I turn away from the screen.

“Well,” I say quietly to myself, “guess we’ve got some work to do.”

CHAPTER 23

TILDA

By the time I decide to let Bron see Jesse properly, I have already argued with myself about it so many times that the debate has gone from moral dilemma to background noise. The questions keep circling anyway. Is this selfish. Is it overdue. Is it crueler to delay it now that the truth is out than it was to hide it in the first place. I turn those thoughts over while I lie awake, while I walk to training, while I stand in the shower letting compound-hot water strike the back of my neck hard enough to sting. Every answer I arrive at comes with an equal and opposite answer attached to it, and I am tired in the marrow of my bones from being the only person who has had to carry this decision for so long. The thing that finally settles it is not logic, though I would prefer it to be. It is memory. Bron in the canyon, listening when I said wait. Bron on the climbing wall, following my sequence without trying to rewrite it into something flashier. Bron in that corridor after I told him the truth, going pale and quiet instead of cruel. None of that erases what he was. None of it magically heals the years that are gone. But it does something worse to my certainty. It dents it. And once certainty is dented, it stops fitting in the place where you stored it.

The next visitation period opens in the late afternoon, right after a compact but vicious strategy session with production and a light recovery block the trainers insist on calling “restorative mobility” as if stretching in public can ever be restorative. I spend the hour beforehand acting like a woman who is perfectly composed and absolutely not preparing for one of the most consequential moments of her life. I answer questions. I review the next challenge packet. I make a note about hydration and sleep cycles and audience metrics because apparently my brain thinks clerical behavior can hold back emotional collapse if I perform it with enough rigor. It cannot. By the time I reach the family wing, the air in my lungs feels thin. The corridor smells faintly of child-safe sanitizer, warmed formula, and the sugar-bright scent of fruit chews. Somewhere nearby, a little voice is singing to itself with great seriousness. A caretaker laughs softly. The whole wing is still offensively gentle, a padded pocket of ordinary life bolted onto the side of a machine built to wring spectacle out of people, and today that contrast nearly undoes me.

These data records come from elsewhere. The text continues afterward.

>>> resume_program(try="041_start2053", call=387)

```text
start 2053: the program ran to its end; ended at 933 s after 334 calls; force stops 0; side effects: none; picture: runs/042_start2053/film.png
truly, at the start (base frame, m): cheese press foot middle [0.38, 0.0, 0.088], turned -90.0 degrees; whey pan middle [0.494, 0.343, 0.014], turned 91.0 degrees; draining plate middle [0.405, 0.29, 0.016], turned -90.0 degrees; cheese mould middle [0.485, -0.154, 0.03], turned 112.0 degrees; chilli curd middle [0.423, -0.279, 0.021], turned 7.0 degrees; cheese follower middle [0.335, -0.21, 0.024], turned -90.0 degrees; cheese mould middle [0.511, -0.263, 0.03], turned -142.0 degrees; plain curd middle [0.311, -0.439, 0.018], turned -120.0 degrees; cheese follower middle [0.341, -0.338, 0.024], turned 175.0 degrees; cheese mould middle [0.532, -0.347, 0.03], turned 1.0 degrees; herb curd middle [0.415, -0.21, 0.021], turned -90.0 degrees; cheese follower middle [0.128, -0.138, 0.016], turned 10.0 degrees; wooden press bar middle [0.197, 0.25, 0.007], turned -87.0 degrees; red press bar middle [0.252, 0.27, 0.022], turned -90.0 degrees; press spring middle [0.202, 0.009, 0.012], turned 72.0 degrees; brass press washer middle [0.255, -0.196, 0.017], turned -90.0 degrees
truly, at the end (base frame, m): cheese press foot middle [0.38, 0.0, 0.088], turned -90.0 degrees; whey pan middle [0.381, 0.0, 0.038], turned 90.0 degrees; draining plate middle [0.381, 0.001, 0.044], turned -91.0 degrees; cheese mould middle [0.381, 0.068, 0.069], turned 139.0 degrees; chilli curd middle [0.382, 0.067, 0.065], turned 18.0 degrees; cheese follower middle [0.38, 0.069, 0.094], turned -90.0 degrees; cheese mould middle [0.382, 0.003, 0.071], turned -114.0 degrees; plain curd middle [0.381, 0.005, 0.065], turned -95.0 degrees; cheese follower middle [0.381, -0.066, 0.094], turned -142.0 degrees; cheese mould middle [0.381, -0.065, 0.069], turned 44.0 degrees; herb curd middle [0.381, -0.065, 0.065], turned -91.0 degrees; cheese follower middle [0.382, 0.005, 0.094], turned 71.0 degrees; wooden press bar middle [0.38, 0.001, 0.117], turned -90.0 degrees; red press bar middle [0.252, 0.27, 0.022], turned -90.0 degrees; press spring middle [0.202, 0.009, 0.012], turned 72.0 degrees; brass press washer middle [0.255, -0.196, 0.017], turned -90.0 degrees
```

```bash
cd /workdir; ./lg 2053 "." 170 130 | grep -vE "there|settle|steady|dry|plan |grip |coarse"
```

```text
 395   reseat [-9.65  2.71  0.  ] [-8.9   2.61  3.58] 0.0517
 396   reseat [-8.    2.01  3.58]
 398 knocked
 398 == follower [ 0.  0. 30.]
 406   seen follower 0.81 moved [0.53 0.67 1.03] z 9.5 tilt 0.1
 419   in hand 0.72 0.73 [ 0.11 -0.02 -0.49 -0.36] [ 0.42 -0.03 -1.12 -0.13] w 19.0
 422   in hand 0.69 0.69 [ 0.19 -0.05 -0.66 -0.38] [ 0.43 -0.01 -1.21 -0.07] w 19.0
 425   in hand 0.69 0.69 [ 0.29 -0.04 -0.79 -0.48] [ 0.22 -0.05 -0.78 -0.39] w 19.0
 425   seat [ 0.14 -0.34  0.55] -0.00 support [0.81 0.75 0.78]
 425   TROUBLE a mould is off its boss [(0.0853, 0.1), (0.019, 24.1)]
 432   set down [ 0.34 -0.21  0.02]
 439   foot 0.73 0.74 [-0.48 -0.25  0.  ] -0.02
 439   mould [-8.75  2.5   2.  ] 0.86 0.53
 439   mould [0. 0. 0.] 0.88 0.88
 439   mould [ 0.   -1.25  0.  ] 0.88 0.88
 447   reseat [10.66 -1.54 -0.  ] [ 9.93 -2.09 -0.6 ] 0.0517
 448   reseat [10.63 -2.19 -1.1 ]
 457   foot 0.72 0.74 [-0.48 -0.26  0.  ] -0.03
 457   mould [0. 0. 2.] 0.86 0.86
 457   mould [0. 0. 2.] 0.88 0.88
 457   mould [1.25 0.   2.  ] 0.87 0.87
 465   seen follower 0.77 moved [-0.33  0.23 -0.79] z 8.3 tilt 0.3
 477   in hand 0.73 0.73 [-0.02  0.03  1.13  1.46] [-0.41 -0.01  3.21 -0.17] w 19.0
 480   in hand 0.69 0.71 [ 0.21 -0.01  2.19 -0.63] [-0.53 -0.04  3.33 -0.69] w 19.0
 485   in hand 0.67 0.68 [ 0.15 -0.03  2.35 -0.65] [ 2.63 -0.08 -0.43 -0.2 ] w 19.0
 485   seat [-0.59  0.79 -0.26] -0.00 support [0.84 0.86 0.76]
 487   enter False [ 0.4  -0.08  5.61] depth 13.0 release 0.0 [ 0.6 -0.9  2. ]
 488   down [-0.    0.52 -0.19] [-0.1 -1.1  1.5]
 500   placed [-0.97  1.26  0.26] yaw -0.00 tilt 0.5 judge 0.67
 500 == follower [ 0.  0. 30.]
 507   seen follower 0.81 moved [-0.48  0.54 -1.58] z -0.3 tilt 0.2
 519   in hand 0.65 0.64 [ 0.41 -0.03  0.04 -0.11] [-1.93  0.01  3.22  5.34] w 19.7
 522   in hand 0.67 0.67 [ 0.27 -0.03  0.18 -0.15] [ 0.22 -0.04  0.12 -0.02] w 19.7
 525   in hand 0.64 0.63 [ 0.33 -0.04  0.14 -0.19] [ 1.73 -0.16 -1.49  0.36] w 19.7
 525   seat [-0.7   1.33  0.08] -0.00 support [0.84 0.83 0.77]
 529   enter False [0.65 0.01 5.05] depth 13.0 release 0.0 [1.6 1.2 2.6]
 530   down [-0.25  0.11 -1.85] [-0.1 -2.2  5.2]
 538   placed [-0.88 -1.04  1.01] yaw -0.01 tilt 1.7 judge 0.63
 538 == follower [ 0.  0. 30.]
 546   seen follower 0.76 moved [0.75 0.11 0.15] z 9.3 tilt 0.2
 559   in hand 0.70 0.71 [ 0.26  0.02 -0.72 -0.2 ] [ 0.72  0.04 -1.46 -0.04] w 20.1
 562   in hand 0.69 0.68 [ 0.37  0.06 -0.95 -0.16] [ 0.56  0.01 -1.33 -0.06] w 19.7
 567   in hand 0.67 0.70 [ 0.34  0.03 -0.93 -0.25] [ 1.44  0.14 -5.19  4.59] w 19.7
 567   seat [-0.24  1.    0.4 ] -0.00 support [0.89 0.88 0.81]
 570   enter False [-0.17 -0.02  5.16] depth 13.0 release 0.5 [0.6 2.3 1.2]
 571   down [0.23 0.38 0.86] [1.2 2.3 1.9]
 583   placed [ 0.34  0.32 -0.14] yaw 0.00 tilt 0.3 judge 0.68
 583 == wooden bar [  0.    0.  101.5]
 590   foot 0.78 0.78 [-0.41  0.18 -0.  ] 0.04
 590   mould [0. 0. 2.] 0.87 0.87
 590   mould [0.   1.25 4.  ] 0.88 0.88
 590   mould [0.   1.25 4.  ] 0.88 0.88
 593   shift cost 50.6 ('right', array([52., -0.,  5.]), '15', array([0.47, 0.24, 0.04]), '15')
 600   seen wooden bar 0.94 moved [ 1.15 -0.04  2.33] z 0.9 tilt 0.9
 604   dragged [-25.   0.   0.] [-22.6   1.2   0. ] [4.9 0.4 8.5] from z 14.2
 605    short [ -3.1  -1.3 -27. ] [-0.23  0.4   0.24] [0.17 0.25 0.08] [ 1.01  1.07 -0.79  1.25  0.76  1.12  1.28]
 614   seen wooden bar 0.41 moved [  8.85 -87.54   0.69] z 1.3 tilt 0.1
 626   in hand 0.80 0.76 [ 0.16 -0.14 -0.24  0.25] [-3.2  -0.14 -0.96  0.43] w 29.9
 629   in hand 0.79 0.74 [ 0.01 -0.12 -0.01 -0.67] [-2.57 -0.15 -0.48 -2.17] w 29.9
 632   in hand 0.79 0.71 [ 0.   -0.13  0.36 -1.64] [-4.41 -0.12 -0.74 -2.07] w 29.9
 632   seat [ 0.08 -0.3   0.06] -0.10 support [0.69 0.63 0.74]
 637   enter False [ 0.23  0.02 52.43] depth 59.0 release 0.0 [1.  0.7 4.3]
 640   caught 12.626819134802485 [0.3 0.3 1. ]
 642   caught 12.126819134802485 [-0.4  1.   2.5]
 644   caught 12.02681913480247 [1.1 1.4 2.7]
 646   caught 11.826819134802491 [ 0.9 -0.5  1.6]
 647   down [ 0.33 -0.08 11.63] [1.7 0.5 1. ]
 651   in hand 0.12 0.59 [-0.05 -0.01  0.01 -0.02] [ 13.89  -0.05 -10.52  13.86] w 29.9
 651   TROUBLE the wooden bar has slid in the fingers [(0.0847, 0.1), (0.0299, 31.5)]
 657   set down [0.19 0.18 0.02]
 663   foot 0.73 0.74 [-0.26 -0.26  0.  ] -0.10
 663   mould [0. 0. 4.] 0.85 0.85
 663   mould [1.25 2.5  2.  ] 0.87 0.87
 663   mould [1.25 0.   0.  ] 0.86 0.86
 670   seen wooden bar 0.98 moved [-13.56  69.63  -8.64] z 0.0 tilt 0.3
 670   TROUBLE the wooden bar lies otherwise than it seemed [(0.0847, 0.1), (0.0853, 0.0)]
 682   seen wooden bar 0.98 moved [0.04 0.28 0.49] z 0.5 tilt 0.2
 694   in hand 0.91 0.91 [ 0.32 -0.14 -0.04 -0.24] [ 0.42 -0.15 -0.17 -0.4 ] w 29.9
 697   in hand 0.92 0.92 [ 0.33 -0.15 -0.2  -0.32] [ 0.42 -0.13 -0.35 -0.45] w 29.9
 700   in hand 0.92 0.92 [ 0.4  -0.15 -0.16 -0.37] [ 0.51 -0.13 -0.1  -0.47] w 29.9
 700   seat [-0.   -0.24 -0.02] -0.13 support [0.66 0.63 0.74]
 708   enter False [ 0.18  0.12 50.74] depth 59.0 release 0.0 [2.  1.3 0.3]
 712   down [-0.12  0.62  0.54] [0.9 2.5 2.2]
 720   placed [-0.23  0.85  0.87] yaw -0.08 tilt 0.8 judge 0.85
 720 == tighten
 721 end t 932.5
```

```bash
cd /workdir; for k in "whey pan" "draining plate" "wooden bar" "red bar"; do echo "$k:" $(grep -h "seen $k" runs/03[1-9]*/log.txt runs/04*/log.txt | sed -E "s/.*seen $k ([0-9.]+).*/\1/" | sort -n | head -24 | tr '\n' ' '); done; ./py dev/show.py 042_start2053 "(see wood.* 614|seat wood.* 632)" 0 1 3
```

Jesse is in the commons floor area near the low activity tables, kneeling with his feet tucked under him in the exact compact way Vakutan children do when they are focused. He has a cluster of objects in front of him: two smooth stones from the sensory bin, a magnetic block, a plastic shuttle wing, and the small fossil-shaped rock he has decided is one of the great treasures of civilization. He is sorting them with intense concentration, brow furrowed, golden eyes narrowed. When he sees me, his whole face changes. The solemnity breaks. Light comes in.

“Mama!”

He gets up too fast, nearly loses his balance, catches himself with one little hand on the table, and barrels into my legs anyway. I crouch and gather him up, pressing my mouth to thewarm side of his head. He smells like baby shampoo, graham crackers, and the faint mineral sweetness that clings to his scales after a nap.

“Hi, baby.”

“You came back.”

“I always come back.”

“I made a pile,” he informs me, as if this is the opening matter of state I need briefed on immediately.

“I can see that.”

He pats my cheek and peers at me with unsettling perception. “You weird.”

That gets me despite everything. I laugh once, low and helpless. “Excellent diagnosis.”

He considers me another beat, then nods with the grave satisfaction of a tiny doctor whose concerns have been acknowledged. “Okay.”

I sit with him on the padded mat and let him show me the pile. The fossil rock is, unsurprisingly, the centerpiece. He places it in my palm with ceremony.